The thinkers and designers are absolutely right to place vision as the key to improved performance from future generations of robots and other devices powered by artificial intelligence (AI). Assessing the current state of progress, they have observed that: “It is comparatively easy to make computers exhibit adult-level performance on intelligence tests or playing checkers, and difficult or impossible to give them the skills of a one-year-old when it comes to perception and mobility.”

Technology experts routinely reassure us that we’re just at the beginning and that future generations will not only achieve the same skill levels as mature human beings, but easily surpass them. This is a yet-to-be-realized event in human history they call the “singularity.” The experts have been mobilizing their own “vision” to put a date on when that will happen as they speculate about the probable consequences on humanity, the most notable of which will be the replacement of “all human jobs by 2136.”

Historical note

However far back one goes in history, from the first mechanical contraptions to tomorrow’s AI-driven robots, the role people have assigned to machines has been defined by the question “how to” and not “why.” It starts with an identified goal and then may expand, even exponentially, to addressing multiple goals. The “how to” approach nevertheless means focusing on the mechanics of both the vision that feeds it, constructing the machine’s supposed understanding of the environment and the program of optimized actions that will logically follow through some form of mechanical agency and deliver the services we expect from it.

As Elon Musk tellingly observes, the experts are making their predictions on the basis of “extrapolations” rather than functional analysis and the fuzzy world of “understanding”: what we can only call “vision,” a very different, non-mechanical concept. To illustrate the difference, starting with the definition proposed above, we need to examine critically the notions conveyed by these words: observe, environment, behavior, programmed and objectives.

Humans — but apparently not technology experts, who prefer thinking like machines — possess a dynamic, interacting notion of past, present, future and personal involvement. Unlike machines, they don’t simply detect the elements of the environment, but also judge them in terms of past experience, current (and sometimes conflicting) goals and future outcomes, both predictable and desired.

As we have seen, programming mere physical “vision” for machines is a challenge we are currently far from meeting. Do the techno-pundits really think algorithms can duplicate the myriad choices — including the impact of cultural factors — that enter into the perception of experience? They don’t seem to have thought deeply about that.

But there is one other factor of vision they never seem to think about: proprioception. Why? Because though it guides us through every moment of our lives, we never think about it. You could say it thinks for itself, but not in the way even the most sophisticated machine can think.

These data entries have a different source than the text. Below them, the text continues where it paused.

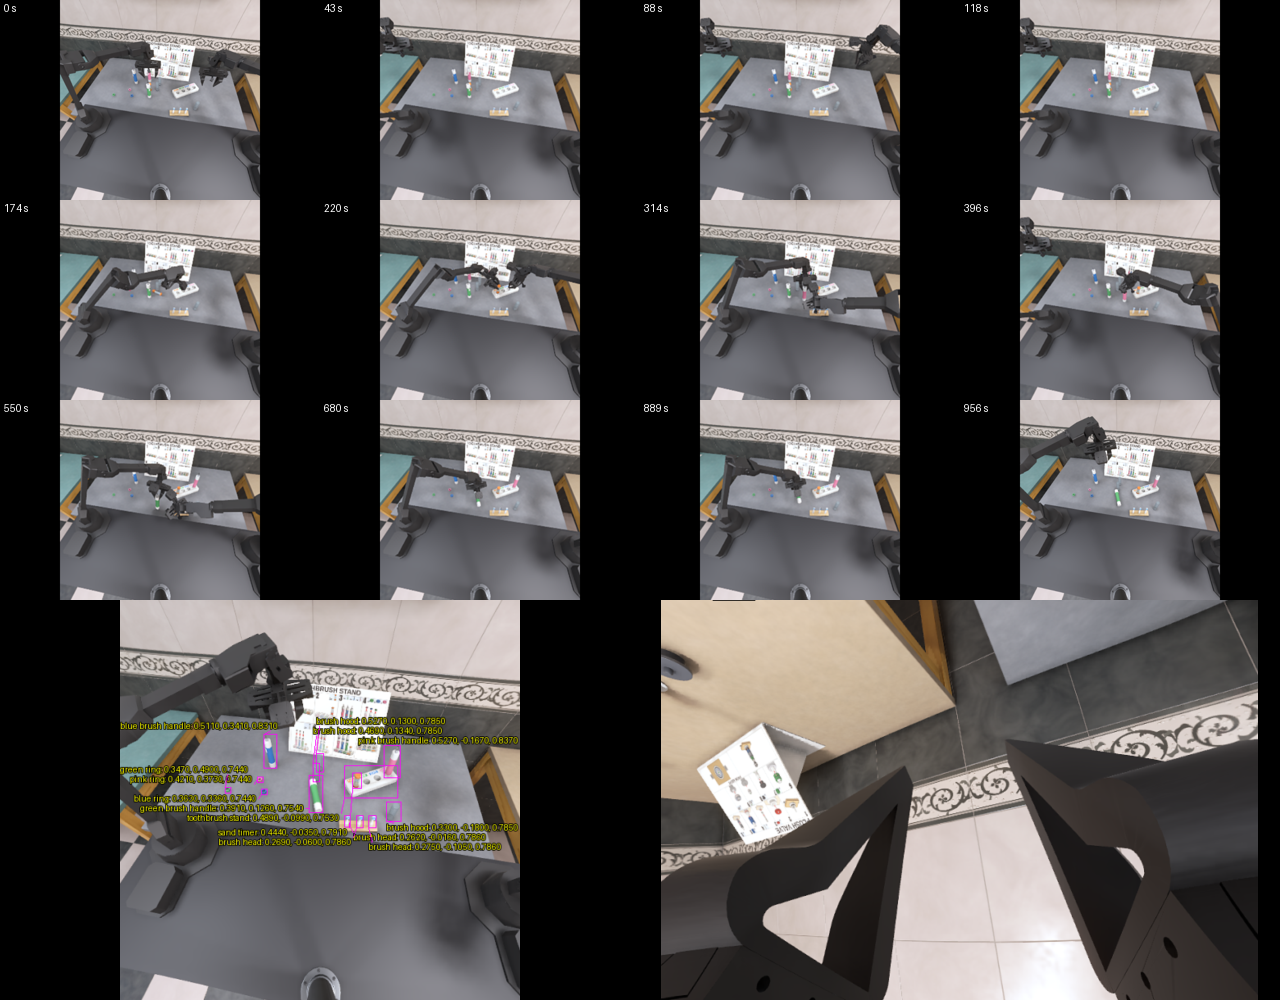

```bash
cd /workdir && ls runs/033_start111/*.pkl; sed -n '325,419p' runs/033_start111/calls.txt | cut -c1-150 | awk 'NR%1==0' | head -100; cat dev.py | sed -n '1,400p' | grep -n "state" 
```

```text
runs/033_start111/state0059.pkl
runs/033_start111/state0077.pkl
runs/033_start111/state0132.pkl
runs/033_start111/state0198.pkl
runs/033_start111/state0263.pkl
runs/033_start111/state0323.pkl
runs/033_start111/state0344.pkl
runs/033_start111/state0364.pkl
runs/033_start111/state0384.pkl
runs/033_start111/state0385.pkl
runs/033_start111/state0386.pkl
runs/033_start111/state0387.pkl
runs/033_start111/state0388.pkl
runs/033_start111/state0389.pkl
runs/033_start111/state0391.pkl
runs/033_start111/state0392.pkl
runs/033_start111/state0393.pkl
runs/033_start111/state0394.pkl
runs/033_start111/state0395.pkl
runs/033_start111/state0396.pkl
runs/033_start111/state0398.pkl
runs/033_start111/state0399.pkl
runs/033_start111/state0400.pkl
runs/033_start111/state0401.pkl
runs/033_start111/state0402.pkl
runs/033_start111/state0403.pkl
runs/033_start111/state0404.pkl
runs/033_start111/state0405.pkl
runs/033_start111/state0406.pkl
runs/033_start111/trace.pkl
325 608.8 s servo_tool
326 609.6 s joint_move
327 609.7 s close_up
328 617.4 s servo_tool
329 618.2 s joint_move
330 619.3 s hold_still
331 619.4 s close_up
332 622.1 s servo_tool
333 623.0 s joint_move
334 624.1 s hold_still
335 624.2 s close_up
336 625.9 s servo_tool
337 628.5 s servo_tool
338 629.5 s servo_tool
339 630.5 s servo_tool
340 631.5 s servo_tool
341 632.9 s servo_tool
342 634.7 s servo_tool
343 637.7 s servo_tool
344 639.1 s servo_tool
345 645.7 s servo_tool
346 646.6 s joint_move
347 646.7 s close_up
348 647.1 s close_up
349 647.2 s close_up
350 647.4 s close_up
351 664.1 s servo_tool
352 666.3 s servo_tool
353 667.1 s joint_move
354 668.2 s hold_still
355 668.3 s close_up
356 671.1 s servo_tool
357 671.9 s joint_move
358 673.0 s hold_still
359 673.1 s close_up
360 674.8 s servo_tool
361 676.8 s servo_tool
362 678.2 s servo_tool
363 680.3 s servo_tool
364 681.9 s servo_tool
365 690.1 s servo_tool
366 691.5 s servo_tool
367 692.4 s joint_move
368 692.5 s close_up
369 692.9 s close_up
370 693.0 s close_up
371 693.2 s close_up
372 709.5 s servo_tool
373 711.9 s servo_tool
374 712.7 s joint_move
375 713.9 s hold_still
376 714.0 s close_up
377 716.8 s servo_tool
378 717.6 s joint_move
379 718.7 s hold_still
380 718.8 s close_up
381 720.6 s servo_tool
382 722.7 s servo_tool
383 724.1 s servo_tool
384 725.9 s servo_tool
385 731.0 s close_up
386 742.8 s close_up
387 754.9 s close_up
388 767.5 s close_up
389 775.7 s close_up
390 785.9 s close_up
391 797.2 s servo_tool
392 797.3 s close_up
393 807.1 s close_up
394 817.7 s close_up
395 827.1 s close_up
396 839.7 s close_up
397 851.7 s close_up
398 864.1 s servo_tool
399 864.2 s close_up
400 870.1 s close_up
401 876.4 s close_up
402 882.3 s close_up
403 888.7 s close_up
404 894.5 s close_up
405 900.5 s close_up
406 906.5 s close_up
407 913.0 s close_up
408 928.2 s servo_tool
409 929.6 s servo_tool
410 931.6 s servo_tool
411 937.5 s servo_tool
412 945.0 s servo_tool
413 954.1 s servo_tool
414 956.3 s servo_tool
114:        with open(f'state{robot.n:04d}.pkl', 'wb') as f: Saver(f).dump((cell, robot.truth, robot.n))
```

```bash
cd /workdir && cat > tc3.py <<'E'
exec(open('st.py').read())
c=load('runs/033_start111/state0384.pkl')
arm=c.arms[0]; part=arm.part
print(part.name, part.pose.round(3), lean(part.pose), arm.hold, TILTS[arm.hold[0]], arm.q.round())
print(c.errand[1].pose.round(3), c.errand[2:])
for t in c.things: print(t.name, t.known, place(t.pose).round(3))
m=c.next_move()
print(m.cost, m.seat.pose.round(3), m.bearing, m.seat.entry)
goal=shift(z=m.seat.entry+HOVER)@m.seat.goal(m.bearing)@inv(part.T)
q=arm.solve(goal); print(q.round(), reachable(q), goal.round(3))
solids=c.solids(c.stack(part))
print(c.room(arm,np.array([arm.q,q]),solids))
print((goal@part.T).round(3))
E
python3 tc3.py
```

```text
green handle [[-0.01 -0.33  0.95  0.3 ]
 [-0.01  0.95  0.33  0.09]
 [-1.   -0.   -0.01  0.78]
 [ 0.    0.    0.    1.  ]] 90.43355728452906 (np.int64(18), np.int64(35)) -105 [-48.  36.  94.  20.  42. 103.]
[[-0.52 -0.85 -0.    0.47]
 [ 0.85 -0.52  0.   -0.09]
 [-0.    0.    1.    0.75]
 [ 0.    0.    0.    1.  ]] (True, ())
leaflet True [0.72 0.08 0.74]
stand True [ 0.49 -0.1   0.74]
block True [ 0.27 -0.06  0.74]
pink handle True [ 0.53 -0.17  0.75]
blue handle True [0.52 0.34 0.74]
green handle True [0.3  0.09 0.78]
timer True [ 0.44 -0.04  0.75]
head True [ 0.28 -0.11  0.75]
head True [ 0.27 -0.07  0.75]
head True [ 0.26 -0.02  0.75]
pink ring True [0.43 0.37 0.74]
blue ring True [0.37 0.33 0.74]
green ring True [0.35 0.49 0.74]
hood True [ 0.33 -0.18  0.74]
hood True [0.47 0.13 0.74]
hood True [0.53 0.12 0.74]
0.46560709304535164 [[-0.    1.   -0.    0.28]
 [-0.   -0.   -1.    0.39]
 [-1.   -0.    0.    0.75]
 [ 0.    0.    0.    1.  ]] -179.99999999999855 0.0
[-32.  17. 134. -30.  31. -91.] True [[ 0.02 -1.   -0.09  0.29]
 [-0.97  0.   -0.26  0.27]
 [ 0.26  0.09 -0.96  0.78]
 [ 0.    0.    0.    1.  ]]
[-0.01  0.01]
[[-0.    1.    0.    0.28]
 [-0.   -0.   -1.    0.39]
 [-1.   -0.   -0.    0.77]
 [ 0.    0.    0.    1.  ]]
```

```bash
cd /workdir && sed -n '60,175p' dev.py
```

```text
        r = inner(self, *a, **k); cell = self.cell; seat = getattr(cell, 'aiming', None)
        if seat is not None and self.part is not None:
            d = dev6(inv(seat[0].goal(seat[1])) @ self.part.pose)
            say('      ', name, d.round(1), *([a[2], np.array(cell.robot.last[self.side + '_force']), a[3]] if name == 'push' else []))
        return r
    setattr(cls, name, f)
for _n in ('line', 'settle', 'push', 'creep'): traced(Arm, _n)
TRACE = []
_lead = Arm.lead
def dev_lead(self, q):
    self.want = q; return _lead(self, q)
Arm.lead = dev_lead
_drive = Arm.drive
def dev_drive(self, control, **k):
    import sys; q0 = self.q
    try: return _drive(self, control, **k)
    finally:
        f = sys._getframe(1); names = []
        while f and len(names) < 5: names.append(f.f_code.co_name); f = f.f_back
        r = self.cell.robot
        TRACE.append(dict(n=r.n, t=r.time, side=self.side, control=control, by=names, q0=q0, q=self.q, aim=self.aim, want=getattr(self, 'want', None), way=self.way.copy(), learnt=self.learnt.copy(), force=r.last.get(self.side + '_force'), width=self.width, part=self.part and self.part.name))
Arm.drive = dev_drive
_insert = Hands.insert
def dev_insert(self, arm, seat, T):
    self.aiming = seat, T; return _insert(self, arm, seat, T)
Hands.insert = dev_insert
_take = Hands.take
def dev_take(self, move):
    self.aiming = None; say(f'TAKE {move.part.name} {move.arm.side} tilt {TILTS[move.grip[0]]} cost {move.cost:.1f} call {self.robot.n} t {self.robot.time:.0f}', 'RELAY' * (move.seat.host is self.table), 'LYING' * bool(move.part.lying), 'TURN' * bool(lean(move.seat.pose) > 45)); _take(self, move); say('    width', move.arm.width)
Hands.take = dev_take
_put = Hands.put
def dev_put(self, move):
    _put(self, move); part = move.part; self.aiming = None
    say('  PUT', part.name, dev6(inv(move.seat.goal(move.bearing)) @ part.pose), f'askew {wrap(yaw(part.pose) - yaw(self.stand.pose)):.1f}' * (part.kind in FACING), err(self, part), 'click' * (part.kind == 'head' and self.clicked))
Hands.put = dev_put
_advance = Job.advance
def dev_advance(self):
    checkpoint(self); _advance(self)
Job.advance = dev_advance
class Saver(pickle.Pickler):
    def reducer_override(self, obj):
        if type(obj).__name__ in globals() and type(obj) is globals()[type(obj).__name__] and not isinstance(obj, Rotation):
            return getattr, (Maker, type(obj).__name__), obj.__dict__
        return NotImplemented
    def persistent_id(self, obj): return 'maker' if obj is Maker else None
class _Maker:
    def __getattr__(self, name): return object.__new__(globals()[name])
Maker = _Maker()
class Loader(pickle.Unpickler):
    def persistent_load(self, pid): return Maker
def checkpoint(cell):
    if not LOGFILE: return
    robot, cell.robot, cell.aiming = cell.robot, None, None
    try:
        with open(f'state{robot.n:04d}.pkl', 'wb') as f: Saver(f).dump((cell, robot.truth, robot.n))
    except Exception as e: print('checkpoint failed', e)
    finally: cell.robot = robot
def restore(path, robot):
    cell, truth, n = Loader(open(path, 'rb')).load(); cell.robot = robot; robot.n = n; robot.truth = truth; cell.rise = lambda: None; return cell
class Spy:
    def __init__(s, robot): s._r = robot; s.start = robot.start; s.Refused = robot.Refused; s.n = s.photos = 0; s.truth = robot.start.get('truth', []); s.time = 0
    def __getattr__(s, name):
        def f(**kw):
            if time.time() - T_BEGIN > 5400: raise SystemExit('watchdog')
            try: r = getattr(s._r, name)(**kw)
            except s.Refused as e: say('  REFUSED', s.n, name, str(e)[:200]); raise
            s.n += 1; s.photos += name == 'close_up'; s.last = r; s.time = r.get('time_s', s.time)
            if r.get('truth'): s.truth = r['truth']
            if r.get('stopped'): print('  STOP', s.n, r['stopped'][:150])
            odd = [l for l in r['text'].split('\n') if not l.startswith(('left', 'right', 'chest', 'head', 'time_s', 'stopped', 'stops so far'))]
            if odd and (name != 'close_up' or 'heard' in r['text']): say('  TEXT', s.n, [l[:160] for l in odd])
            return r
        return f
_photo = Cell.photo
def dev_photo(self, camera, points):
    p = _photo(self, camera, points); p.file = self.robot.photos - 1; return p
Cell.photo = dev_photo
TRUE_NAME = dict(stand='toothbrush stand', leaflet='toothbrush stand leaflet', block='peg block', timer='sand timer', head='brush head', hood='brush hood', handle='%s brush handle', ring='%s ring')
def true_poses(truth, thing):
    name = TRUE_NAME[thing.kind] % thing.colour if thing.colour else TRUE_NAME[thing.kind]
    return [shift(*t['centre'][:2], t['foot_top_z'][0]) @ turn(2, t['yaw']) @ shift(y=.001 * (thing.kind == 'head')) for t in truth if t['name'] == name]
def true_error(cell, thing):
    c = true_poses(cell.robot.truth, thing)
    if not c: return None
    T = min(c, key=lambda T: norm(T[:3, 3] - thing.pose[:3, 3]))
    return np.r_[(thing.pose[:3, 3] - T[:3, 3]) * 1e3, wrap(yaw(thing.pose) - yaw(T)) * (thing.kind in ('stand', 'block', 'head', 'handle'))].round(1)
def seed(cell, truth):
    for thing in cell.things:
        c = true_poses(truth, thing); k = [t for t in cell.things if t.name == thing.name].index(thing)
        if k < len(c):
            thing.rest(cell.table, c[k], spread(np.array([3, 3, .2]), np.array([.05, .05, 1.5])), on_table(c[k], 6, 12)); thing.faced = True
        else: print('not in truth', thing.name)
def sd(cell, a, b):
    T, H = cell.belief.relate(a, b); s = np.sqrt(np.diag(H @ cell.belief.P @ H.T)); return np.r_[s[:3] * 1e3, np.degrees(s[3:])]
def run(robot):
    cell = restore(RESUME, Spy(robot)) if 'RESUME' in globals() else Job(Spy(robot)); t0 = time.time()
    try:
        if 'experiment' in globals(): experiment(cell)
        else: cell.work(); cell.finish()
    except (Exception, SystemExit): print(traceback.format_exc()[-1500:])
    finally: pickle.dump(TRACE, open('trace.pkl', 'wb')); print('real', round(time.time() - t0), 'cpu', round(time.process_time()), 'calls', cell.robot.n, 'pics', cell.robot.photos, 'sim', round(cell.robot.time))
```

Here is the medical definition of proprioception: “The ability to sense stimuli arising within the body regarding position, motion, and equilibrium.” This enables everything we do. This is the foundation of our vision in every sense of the word, starting with our relationship with the physical environment but including the projection of ourselves — our being, our personalities — into the future, including as well, the prospect of death.

My conclusion is simple: I will start taking seriously the experts’ predictions about machine intelligence and its impact on society as soon as I hear how they intend to tackle the question of the proprioception of machines.

*[In the age of Oscar Wilde and Mark Twain, another American wit, the journalist Ambrose Bierce, produced a series of satirical definitions of commonly used terms, throwing light on their hidden meanings in real discourse. Bierce eventually collected and published them as a book, The Devil’s Dictionary, in 1911. We have shamelessly appropriated his title in the interest of continuing his wholesome pedagogical effort to enlighten generations of readers of the news.]

The views expressed in this article are the author’s own and do not necessarily reflect Fair Observer’s editorial policy.